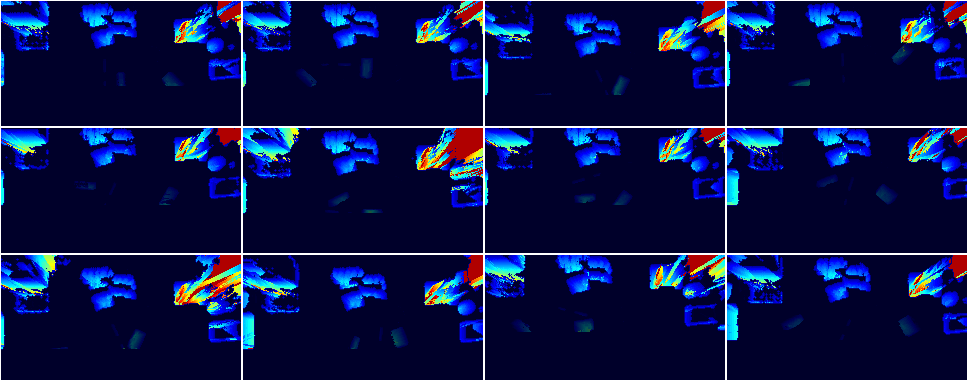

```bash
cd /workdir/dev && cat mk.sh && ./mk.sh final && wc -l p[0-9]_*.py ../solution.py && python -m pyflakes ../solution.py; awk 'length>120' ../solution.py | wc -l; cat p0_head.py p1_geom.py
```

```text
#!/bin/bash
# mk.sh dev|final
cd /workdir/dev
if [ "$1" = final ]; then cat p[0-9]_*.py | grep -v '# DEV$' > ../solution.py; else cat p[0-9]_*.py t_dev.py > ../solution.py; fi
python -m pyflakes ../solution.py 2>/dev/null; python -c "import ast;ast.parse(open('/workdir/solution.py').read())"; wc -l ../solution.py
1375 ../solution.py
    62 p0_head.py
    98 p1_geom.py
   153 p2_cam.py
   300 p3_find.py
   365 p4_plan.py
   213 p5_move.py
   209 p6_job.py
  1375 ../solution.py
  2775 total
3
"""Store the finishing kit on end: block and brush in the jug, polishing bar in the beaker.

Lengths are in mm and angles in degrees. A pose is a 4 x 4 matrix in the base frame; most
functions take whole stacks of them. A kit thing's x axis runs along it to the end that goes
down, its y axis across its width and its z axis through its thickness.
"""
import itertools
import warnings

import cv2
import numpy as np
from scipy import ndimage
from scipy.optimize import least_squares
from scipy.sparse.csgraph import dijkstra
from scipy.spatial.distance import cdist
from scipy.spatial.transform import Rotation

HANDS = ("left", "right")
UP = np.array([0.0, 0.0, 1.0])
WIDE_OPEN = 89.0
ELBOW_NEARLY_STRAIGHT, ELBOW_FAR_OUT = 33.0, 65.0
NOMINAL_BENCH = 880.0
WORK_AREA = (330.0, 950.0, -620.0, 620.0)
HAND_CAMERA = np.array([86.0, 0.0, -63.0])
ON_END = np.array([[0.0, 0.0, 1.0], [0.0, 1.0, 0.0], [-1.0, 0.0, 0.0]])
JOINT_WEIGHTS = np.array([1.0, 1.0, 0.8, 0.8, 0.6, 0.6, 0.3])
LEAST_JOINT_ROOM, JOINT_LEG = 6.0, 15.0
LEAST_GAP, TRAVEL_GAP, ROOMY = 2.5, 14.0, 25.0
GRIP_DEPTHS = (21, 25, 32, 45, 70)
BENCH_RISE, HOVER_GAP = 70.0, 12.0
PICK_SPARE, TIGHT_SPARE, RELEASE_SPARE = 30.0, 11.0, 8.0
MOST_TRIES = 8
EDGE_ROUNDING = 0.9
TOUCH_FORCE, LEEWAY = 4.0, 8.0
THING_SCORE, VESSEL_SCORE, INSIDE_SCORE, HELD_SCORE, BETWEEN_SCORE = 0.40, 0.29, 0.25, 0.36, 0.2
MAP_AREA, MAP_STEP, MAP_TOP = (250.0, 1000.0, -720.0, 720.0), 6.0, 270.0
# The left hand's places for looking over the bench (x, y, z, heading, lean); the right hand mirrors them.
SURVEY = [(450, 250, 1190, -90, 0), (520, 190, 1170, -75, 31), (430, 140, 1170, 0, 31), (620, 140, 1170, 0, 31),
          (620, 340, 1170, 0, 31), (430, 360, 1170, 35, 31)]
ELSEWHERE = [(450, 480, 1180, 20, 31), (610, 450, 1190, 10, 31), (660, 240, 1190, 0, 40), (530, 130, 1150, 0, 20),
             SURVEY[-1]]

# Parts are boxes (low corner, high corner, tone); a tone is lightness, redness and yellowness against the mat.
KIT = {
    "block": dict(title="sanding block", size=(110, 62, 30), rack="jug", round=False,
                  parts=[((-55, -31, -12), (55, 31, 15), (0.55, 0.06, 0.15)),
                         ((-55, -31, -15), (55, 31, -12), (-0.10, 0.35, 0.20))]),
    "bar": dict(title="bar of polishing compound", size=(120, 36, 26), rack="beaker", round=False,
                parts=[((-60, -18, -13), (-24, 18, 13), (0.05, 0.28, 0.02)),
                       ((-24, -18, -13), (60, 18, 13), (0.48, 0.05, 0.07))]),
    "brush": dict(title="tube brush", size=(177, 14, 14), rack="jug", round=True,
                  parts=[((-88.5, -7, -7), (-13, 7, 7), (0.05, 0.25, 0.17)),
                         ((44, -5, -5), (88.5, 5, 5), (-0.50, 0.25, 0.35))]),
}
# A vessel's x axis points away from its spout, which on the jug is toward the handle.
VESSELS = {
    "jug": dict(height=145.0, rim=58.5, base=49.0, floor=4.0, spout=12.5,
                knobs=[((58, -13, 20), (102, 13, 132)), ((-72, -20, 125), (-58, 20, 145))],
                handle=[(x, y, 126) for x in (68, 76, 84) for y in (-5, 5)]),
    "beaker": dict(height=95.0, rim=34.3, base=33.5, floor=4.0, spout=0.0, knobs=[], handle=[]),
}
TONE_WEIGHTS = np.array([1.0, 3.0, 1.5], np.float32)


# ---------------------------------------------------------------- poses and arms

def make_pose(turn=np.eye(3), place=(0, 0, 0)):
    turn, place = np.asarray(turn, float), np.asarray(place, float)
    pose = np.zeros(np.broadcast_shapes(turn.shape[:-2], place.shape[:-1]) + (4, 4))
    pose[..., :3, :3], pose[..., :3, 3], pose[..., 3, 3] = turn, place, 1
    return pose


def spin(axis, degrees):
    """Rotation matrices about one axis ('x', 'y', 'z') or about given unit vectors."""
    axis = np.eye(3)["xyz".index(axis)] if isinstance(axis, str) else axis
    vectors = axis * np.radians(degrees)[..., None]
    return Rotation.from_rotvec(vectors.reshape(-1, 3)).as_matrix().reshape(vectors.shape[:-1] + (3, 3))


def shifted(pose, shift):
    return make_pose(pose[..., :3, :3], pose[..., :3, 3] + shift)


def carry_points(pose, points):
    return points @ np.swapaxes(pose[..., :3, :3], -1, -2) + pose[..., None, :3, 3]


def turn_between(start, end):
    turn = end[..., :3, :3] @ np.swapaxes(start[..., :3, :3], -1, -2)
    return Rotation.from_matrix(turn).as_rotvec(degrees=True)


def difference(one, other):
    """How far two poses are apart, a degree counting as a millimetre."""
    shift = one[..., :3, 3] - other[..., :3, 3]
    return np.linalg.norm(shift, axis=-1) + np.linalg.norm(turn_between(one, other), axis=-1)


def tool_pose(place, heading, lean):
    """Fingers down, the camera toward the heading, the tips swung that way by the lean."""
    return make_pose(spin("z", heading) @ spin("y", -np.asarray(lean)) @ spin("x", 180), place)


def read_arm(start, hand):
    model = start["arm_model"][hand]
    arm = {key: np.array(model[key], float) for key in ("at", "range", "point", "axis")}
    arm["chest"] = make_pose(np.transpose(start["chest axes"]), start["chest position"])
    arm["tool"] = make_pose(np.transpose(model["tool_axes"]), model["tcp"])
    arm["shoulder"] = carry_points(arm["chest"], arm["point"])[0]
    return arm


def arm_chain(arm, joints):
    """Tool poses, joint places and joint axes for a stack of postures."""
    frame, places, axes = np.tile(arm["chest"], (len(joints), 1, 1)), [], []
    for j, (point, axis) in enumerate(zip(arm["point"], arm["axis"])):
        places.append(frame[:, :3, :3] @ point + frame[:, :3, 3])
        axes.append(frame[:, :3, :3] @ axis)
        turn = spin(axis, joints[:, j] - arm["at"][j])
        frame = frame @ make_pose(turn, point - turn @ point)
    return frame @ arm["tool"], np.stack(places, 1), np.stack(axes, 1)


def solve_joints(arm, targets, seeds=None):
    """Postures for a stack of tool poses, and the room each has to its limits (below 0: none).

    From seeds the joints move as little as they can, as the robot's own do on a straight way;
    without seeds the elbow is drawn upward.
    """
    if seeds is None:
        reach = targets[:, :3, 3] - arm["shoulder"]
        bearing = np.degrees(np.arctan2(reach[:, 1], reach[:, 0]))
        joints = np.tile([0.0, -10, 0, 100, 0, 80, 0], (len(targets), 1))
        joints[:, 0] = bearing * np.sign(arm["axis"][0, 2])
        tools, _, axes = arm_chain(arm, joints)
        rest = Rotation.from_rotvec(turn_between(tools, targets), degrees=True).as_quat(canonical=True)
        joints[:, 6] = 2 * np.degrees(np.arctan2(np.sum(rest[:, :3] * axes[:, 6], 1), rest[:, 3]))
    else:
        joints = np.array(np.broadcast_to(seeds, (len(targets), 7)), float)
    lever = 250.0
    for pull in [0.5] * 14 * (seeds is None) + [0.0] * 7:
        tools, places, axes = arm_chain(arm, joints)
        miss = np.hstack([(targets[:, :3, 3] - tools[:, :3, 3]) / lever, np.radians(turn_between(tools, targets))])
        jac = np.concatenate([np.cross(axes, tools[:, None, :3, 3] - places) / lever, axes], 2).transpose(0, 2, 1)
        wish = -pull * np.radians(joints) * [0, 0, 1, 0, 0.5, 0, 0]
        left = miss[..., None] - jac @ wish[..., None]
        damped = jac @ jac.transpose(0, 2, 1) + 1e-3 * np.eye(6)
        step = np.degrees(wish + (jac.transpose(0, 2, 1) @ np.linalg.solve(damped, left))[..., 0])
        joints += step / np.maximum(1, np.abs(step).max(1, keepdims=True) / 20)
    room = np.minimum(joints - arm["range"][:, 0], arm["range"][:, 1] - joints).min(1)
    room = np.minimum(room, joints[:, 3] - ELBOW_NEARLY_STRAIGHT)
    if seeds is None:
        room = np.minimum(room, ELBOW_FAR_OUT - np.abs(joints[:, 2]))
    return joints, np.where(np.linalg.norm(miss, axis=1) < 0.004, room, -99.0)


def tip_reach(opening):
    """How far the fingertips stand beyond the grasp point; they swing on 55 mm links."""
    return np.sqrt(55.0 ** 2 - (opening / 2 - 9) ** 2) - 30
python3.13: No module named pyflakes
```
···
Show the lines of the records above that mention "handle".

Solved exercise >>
# A vessel's x axis points away from its spout, which on the jug is toward the handle.
                handle=[(x, y, 126) for x in (68, 76, 84) for y in (-5, 5)]),
    "beaker": dict(height=95.0, rim=34.3, base=33.5, floor=4.0, spout=0.0, knobs=[], handle=[]),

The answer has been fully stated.